Enterprise JavaBeans 3.1, 6th Edition

by Andrew Lee Rubinger, Bill Burke
September 2010
Intermediate to advanced
766 pages
18h 35m
English
O'Reilly Media, Inc.
Content preview from Enterprise JavaBeans 3.1, 6th Edition

Chapter 15. Security

Most enterprise applications are designed to serve a large number of clients, and users are not necessarily equal in terms of their access rights. An administrator might require hooks into the configuration of the system, whereas unknown guests may be allowed a read-only view of data.

It’s bad practice, however, to hardcode users’ access directly into your application’s logic. We shouldn’t have to rebuild an EJB each time a new employee comes into the company or an existing one is promoted to a new position with greater privileges.

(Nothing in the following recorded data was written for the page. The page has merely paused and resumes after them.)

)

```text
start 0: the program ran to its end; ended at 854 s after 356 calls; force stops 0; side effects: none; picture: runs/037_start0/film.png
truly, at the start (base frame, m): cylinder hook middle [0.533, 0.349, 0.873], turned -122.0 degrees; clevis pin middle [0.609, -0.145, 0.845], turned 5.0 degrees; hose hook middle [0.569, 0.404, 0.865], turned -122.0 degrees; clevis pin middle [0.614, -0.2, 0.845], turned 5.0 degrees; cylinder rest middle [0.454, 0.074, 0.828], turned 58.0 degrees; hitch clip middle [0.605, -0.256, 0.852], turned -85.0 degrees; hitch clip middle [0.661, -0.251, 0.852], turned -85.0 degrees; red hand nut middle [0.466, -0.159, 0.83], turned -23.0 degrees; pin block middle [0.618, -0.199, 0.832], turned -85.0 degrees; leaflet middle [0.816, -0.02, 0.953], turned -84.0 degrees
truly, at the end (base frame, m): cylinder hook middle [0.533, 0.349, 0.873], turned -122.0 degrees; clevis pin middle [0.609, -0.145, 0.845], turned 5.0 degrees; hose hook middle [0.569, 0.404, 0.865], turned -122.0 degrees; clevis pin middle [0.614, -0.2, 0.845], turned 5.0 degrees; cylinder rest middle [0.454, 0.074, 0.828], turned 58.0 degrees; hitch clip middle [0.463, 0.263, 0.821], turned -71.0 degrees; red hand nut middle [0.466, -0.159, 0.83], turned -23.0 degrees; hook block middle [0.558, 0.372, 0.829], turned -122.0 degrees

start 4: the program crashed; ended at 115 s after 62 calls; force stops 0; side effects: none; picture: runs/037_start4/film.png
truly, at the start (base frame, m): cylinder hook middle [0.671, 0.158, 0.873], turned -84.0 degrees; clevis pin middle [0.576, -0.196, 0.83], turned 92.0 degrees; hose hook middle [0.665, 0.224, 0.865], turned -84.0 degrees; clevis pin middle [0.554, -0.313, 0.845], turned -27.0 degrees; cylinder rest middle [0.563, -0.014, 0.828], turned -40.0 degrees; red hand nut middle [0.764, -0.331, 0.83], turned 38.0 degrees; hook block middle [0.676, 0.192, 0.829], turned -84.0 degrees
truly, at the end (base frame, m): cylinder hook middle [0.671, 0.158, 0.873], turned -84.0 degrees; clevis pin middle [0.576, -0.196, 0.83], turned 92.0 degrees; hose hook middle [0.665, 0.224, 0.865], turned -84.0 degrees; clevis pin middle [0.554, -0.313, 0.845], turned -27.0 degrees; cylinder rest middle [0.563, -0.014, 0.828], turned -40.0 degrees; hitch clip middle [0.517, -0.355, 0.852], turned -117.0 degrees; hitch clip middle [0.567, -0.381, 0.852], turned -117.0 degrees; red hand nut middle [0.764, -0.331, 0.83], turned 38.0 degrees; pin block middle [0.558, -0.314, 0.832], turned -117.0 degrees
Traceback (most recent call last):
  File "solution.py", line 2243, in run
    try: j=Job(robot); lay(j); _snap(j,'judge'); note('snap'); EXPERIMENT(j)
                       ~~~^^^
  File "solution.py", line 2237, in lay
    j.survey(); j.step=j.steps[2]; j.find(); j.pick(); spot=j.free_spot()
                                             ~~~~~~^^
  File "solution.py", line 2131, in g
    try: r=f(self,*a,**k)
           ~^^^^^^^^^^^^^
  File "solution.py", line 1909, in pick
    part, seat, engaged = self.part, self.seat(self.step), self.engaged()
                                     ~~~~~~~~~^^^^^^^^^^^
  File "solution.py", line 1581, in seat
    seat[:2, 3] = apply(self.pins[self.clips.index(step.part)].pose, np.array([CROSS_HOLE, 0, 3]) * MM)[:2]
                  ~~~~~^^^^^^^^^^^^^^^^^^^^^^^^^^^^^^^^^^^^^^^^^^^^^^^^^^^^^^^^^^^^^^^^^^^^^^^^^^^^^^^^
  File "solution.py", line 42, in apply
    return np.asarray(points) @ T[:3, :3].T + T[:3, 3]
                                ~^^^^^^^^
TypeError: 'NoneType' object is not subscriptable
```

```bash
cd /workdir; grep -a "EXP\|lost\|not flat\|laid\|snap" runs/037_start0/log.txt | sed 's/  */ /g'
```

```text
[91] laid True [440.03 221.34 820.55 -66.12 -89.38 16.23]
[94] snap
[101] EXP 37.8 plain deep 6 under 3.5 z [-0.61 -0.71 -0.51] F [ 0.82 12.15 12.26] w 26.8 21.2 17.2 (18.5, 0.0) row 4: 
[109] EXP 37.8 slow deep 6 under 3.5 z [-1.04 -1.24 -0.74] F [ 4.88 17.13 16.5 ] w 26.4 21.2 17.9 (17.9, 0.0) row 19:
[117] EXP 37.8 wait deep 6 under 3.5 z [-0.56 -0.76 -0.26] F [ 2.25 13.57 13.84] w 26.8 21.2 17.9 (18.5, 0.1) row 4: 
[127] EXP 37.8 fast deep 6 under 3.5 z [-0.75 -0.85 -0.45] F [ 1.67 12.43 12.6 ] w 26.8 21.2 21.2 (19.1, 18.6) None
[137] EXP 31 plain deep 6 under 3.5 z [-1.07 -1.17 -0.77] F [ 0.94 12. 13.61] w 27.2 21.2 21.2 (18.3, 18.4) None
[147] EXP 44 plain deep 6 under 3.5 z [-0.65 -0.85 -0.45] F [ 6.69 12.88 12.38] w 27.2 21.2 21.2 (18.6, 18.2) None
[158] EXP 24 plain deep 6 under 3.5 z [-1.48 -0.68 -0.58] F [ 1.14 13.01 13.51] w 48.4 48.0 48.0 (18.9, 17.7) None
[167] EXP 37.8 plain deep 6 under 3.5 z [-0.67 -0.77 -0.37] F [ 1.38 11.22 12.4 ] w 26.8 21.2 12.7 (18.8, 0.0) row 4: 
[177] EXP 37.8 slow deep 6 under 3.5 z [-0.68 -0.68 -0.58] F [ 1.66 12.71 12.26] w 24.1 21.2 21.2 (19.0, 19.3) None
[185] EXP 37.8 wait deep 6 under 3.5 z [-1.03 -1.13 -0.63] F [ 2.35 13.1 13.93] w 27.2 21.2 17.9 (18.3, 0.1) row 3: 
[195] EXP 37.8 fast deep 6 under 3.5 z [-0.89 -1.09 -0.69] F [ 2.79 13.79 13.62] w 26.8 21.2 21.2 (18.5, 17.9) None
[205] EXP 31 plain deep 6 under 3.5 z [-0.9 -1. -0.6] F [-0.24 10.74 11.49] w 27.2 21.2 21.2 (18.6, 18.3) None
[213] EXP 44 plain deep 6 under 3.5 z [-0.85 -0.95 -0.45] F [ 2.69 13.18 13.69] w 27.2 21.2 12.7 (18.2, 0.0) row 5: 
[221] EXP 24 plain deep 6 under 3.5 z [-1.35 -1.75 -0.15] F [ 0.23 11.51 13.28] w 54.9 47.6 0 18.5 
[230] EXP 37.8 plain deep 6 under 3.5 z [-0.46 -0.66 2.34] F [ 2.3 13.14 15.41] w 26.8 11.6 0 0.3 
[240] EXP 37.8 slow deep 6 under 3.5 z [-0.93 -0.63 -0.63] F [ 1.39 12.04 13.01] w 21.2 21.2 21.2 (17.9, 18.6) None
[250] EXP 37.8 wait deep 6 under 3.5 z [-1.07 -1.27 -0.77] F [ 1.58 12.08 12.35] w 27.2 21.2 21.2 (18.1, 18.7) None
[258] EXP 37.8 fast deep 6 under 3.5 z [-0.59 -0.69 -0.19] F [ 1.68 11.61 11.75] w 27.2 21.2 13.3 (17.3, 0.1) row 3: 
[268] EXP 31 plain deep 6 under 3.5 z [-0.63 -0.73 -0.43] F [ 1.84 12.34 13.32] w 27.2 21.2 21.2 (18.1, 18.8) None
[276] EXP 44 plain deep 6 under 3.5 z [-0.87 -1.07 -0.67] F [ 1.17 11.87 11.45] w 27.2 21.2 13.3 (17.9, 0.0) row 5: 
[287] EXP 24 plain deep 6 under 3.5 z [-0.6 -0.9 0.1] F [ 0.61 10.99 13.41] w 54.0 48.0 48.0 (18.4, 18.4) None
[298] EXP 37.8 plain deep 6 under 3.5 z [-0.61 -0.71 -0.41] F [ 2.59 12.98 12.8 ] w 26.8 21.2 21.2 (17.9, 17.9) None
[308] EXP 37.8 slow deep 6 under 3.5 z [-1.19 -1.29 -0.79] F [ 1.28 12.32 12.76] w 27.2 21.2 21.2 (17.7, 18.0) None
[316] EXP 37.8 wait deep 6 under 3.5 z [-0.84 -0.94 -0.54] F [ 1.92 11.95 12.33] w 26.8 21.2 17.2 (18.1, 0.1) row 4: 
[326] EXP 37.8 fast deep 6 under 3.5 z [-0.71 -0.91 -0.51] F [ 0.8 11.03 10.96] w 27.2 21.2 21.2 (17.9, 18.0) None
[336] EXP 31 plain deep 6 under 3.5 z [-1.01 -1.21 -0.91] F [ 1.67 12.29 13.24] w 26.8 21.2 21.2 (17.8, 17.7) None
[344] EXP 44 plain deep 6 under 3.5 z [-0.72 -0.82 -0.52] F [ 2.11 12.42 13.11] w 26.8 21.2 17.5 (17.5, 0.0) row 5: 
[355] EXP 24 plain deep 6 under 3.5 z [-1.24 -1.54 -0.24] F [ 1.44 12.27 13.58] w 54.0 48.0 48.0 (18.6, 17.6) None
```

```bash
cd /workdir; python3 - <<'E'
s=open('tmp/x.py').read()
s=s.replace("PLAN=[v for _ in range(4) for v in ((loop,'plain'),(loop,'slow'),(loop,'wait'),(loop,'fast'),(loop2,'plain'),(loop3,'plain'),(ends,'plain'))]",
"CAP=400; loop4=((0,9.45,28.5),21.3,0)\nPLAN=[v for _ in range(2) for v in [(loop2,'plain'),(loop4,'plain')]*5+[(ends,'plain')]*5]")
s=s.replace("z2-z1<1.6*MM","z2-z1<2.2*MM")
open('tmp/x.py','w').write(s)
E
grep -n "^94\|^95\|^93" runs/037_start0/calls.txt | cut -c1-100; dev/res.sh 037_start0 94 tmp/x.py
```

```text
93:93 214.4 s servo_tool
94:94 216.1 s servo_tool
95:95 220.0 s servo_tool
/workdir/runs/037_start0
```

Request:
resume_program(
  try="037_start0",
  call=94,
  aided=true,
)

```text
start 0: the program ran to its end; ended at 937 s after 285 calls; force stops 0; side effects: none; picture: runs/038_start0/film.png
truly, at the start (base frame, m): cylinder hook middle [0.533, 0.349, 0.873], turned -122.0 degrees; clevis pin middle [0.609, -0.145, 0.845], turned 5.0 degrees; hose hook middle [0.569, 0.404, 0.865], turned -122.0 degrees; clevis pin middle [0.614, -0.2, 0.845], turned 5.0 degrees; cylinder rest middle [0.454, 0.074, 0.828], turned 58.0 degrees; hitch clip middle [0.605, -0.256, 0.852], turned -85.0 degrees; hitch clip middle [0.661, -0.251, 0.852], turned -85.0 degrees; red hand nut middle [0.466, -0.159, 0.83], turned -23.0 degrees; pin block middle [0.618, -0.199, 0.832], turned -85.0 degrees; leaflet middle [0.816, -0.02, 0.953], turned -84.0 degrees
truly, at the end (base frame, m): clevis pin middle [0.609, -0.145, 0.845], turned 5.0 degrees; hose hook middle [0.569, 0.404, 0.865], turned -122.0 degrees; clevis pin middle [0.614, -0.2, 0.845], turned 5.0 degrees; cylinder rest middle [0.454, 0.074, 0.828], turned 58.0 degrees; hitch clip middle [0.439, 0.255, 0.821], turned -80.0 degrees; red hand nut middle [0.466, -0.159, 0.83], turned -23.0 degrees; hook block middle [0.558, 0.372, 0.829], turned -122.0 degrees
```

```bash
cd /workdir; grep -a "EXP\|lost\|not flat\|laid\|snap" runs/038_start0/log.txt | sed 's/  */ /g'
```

If we group users into categories with defined roles, we can then allow or restrict access to the role itself, as illustrated in Figure 15-1.

EJB security permitting access based upon the caller’s role

Figure 15-1. EJB security permitting access based upon the caller’s role

This technique is called role-based security. As we’ve seen before, embedding such rules within business logic tangles up concerns, so we’re best off enforcing these constraints at another level.

The Java EE and EJB specifications provide a core set of security services that application developers can integrate declaratively and programmatically. These include:

Authentication

This is the process of validating the identity of a user who is trying to access a secured system. When authenticating, the application server verifies that the user actually exists in the system and has provided the correct credentials, such as a password. ...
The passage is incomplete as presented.